Rodovias federais do Brasil registraram 6.044 mortes em 2025

No ano passado, os acidentes se concentraram em Minas Gerais, Paraná e Santa Catarina, enquanto o Carnaval de 2026 deixou 130 mortos nas estradas.

Em 2025, as rodovias federais do Brasil apresentaram uma ligeira melhora nos principais indicadores de acidentes, embora os números continuem revelando um problema estrutural de enorme magnitude. De acordo com o relatório estatístico da Polícia Rodoviária Federal (PRF), no ano passado foram registrados 72.483 acidentes nessas vias, com um saldo de 6.044 mortos. A média equivale a 199 acidentes e 16 mortes por dia na malha federal, uma dimensão que ilustra o impacto diário do trânsito sobre a saúde pública e a segurança viária do país.
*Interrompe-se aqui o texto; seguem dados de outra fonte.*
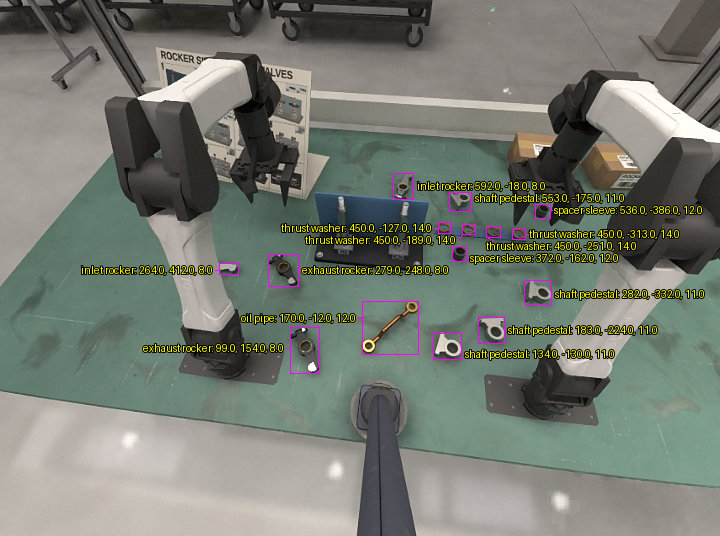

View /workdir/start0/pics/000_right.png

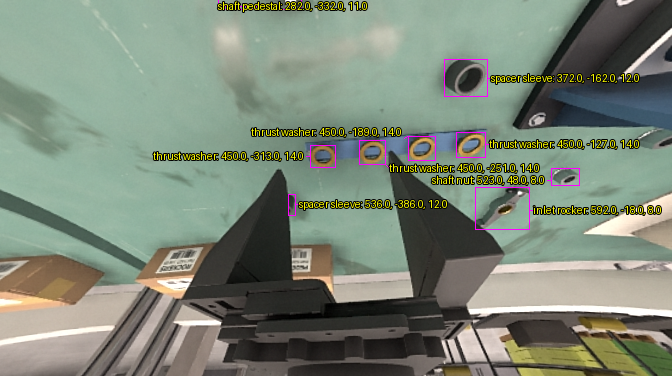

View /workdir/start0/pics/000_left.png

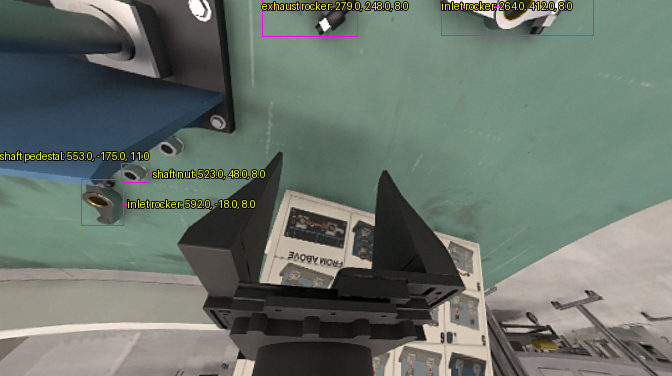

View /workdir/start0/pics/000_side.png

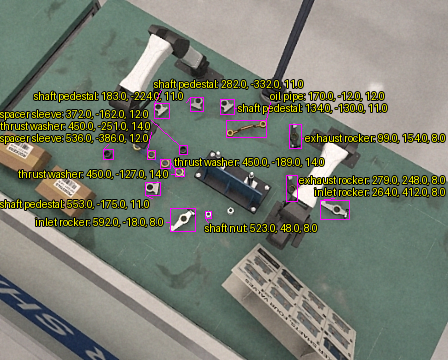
Em comparação com 2024, os dados refletem uma diminuição moderada. Nesse ano, foram registrados 73.201 acidentes e 6.163 mortes. A redução interanual foi de 5% no número total de sinistros, 6% em feridos graves e 4% em mortes, de acordo com um relatório da Fundação Dom Cabral divulgado na mídia brasileira. A tendência de queda é relevante, mas não altera o fato de que milhares de famílias continuam sendo afetadas a cada ano por eventos evitáveis.

O mapa territorial dos acidentes mostra uma concentração em estados com grande extensão de rede viária e alto fluxo de transporte. Minas Gerais liderou o ranking com 9.559 acidentes, seguido por Santa Catarina (8.184) e Paraná (7.619). Em termos de mortalidade, Minas Gerais e Paraná voltaram a figurar entre os primeiros lugares, enquanto Bahia apareceu como o terceiro estado com maior número de mortes em rodovias federais.

O esforço de fiscalização foi igualmente significativo. Em 2025, a PRF inspecionou mais de 4,6 milhões de veículos e 5,4 milhões de pessoas. Em matéria de alcoolemia, foram realizados mais de 3,5 milhões de testes em rodovias federais, o que resultou em 51.000 infrações e 3.643 motoristas detidos por dirigir sob o efeito do álcool.

Além do volume total de acidentes, a análise qualitativa fornece elementos-chave para compreender sua gravidade. Os estudos indicam que a combinação mais associada a acidentes fatais inclui vias de pista única, trechos retos e acidentes ocorridos durante o dia. Ou seja, nem sempre se trata de condições climáticas adversas ou noite, mas de contextos em que o excesso de confiança e a velocidade podem desempenhar um papel determinante.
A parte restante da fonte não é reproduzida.